Elas entenderam o recado e fizeram cara de malvadas, no início do segundo tempo. Pegaram pesado, derrubaram nossos colegas em jogadas arriscadas e até um pênalti foi pedido à juíza Ana Paula pelo animado banco de reservas. De nada adiantou. Foi questão de tempo para mais um gol. E uma defesa cansada, mas alerta, evitou que os rapazes chegassem sequer perto de marcar.

Rapazes, aliás, que chegaram a jogar boa parte do segundo tempo com 11 atletas na linha, sem que a charmosa juíza percebesse. Nem com a aparente vantagem numérica pudemos registrar um lance real de gol. Como melhor lance do jogo, destaque para uma jogada digna do melhor voleibol brasileiro: Rafael Sampaio, nosso craque de Vestibular e Concursos, mete a mão na bola e toma cartão amarelo. A recompensa: foi eleito pelas garotas juventinas como “o mais bonito em campo” e comparado ao italiano Gattuso, do Milan.

Rafael Sampaio
Rafael Sampaio(à dir.), o "Gattuso" do R7, em momento relax na partida (Foto: Edson Lopes Jr./R7)

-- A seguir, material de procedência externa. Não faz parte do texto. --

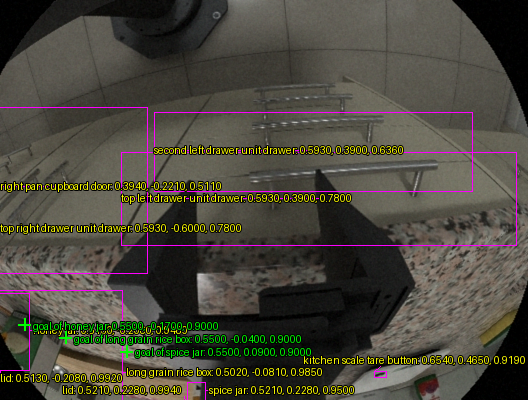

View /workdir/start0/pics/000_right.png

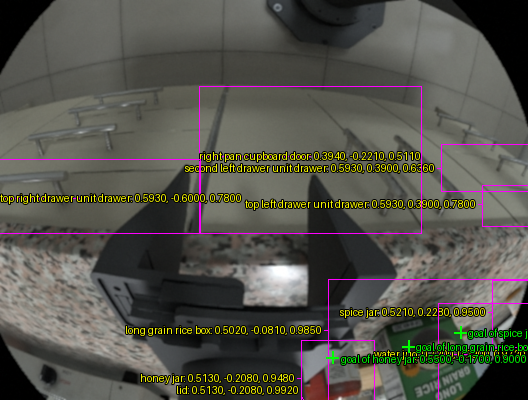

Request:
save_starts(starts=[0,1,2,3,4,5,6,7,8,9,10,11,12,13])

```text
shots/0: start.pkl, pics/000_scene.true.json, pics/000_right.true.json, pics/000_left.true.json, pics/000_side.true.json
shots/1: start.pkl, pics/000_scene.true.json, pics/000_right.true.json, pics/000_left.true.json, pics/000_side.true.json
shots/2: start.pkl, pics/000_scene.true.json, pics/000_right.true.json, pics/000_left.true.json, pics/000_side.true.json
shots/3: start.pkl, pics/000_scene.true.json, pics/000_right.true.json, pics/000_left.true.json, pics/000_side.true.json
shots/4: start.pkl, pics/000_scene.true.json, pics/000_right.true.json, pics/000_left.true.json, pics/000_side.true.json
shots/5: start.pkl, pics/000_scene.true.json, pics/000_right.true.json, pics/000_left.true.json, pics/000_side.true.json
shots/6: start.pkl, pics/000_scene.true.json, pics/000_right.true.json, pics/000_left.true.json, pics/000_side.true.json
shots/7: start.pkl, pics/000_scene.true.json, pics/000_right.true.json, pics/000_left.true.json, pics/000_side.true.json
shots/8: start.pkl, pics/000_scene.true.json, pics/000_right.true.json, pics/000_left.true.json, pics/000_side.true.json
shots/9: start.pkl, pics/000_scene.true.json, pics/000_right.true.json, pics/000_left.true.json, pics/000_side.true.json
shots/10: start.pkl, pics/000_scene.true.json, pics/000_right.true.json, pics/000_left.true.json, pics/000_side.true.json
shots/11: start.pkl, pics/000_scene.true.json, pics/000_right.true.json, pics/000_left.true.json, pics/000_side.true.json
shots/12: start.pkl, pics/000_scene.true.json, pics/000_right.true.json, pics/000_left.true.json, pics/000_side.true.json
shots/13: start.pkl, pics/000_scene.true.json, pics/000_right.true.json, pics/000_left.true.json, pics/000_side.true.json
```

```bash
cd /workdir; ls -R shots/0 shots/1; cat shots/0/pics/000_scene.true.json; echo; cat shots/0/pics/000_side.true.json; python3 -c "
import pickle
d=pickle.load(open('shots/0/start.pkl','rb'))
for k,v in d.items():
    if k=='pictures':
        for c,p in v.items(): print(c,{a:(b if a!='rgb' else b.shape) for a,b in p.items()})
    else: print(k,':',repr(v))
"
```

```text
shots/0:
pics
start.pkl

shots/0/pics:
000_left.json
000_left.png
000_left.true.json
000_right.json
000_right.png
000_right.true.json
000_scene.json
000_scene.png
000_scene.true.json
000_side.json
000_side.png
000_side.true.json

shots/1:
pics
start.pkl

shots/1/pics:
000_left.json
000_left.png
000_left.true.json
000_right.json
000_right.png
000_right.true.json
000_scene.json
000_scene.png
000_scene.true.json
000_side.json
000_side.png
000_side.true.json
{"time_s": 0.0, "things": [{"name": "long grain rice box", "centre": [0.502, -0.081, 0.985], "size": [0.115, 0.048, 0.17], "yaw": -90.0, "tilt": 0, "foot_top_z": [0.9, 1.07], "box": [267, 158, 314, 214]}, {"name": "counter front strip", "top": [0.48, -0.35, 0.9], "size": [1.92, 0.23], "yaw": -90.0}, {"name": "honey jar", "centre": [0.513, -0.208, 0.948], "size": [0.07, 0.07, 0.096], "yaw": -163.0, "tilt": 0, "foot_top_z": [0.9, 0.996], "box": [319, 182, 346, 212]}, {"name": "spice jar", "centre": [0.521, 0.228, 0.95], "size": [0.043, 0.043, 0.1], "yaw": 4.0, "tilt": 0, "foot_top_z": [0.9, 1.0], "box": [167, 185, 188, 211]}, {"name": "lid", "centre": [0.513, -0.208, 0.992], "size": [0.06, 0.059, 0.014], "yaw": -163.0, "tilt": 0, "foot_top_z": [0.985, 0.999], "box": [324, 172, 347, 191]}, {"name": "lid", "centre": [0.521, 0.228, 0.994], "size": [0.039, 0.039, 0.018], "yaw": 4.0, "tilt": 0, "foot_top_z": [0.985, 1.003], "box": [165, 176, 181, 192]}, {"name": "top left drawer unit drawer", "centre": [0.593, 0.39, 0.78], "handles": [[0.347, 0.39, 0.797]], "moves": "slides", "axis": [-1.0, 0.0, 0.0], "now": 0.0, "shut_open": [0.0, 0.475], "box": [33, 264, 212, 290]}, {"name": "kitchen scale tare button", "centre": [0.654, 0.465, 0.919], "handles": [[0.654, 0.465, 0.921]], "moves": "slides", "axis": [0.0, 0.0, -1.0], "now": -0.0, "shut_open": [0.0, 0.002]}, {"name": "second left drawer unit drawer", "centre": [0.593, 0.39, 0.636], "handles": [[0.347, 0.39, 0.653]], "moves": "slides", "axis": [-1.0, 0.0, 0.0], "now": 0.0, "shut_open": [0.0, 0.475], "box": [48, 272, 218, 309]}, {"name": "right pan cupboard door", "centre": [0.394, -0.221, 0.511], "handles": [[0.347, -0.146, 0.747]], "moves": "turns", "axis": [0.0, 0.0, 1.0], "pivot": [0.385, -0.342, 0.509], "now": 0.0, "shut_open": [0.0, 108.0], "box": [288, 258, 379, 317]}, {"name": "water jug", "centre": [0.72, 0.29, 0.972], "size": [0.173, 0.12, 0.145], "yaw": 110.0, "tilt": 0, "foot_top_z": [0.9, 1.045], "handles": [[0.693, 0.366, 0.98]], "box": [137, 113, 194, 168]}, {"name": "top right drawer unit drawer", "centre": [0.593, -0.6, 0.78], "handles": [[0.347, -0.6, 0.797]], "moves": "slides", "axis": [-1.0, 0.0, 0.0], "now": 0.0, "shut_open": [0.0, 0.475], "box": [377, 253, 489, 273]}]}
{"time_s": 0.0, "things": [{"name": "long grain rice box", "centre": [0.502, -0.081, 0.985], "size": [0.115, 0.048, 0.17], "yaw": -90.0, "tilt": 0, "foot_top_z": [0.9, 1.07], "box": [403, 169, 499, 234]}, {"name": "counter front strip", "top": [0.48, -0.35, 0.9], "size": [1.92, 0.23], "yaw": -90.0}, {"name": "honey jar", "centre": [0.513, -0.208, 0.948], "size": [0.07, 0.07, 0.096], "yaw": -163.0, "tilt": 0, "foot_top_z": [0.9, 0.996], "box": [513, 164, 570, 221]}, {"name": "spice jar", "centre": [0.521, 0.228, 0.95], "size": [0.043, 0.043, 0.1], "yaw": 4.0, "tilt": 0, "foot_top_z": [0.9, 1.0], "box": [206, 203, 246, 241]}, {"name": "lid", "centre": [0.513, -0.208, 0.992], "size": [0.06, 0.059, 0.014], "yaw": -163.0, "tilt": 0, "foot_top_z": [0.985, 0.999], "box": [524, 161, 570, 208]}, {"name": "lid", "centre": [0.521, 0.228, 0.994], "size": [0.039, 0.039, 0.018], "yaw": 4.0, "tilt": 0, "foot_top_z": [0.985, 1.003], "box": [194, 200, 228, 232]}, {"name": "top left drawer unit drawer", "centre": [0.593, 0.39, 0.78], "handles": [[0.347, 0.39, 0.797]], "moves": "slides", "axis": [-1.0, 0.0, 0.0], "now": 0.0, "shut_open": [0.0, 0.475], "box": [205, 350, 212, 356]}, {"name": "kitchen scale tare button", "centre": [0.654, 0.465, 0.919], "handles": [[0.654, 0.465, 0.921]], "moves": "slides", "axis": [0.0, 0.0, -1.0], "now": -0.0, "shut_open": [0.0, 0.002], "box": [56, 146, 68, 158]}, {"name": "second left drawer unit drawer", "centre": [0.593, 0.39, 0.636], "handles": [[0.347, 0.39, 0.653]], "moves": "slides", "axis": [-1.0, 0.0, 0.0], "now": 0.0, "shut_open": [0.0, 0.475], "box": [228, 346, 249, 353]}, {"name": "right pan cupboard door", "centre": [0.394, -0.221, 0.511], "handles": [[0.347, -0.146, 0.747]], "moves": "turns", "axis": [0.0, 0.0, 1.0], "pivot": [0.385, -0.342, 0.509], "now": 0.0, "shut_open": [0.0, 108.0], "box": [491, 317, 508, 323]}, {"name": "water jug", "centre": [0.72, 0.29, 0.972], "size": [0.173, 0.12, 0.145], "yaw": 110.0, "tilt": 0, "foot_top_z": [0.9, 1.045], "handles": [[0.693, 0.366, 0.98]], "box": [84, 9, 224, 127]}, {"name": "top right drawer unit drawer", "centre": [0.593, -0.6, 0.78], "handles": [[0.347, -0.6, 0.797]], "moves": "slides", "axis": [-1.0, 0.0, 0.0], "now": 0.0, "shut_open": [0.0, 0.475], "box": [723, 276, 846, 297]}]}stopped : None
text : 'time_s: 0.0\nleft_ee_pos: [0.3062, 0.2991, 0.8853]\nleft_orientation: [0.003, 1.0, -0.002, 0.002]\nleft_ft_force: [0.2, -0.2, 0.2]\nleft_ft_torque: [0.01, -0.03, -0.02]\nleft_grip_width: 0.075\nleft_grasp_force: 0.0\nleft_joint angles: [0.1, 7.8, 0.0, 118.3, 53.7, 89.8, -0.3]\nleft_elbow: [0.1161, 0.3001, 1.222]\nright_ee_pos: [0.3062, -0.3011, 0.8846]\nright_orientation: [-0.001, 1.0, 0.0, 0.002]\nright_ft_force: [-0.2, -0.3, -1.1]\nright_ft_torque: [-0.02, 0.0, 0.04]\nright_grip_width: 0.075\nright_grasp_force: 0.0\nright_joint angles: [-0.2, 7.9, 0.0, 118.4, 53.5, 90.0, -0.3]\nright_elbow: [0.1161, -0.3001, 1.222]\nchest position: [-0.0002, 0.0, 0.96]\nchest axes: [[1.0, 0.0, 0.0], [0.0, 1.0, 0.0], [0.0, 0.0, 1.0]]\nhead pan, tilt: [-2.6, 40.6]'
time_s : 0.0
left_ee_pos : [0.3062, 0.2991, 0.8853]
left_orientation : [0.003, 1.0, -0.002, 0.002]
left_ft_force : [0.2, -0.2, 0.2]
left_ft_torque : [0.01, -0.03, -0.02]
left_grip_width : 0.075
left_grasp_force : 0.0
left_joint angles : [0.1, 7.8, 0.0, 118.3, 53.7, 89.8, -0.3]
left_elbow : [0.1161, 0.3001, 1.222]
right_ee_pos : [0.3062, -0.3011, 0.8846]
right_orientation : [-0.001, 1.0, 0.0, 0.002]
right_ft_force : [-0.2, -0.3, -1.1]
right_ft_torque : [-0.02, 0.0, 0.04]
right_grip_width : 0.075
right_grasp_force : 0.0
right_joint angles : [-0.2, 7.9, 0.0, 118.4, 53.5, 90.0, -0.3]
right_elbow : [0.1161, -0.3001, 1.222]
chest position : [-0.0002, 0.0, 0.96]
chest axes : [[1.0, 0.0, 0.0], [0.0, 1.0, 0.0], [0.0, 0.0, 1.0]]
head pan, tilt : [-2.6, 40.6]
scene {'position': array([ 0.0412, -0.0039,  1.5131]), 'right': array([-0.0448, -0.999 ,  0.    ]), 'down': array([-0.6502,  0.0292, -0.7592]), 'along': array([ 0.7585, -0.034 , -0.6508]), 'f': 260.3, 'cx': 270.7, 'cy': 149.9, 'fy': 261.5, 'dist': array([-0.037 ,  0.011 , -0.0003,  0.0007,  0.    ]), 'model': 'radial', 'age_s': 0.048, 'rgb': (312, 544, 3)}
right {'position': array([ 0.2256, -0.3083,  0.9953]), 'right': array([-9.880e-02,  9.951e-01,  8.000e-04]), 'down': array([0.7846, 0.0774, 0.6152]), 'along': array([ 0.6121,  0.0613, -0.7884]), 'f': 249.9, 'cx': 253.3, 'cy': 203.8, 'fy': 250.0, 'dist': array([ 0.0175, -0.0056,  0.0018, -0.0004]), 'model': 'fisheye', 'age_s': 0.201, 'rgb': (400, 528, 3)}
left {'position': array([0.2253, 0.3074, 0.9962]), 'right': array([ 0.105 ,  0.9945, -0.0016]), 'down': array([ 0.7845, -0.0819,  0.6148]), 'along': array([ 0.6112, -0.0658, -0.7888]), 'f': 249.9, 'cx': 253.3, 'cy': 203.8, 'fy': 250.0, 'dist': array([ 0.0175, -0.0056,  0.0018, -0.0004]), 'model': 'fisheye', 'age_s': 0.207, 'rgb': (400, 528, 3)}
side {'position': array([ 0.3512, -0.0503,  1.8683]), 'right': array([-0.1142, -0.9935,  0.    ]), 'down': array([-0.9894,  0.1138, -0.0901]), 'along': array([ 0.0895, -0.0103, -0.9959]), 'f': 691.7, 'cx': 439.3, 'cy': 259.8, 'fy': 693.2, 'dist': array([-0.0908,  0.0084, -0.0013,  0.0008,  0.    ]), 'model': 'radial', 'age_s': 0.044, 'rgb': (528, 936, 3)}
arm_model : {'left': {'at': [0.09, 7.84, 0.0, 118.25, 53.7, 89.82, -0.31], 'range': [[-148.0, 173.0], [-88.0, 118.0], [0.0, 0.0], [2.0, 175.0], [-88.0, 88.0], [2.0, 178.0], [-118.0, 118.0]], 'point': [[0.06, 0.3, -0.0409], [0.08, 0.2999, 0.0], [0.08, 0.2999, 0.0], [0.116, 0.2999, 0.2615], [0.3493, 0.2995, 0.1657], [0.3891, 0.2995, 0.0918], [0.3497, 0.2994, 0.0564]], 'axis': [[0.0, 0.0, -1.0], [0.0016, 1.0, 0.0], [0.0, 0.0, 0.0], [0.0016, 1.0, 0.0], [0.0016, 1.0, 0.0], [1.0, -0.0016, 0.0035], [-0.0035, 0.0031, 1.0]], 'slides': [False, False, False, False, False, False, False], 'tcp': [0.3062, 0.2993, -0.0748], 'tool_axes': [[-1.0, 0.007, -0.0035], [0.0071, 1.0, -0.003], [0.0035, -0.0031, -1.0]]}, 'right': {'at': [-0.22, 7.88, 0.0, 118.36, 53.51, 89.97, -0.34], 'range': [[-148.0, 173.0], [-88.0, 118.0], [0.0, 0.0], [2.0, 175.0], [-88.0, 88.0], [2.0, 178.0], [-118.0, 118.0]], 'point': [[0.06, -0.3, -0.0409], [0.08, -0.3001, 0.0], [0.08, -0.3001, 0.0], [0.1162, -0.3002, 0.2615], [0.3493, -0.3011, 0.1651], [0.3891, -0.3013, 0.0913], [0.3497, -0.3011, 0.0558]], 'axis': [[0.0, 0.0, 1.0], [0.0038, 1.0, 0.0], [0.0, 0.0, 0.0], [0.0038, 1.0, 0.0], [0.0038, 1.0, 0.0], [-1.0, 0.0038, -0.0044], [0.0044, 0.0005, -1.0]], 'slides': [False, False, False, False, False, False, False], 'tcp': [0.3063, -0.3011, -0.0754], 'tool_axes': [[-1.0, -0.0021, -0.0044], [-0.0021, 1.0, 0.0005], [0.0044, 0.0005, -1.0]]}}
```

Final de jogo e aquilo que deveria ser uma batalha finalmente ganha ares de amistoso. Alguns dos craques saem correndo para um banho nos vestiários - ainda têm um longo plantão dominical pela frente. As meninas, por sua vez, comemoram - mesmo com o dente parcialmente quebrado de uma das atletas. Gilmar faz sua análise mais que direta sobre a partida.

- Misericórdia...

Eles, que não desistem nunca, saem dizendo que esperavam uma goleada, que o resultado até foi bom, e que se não fossem apenas boleiros de sábado e domingo, teriam batido as garotas. Ninguém acredita muito e todos saem sorrindo, debaixo de chuva na rua Juventus.

Para um de nossos atletas, Diego Junqueira, de Saúde, apenas um consolo: ser chamado de gato pela juíza famosa, enquanto se levantava depois de uma jogada com falta. Quem é mesmo que precisava sair ganhando?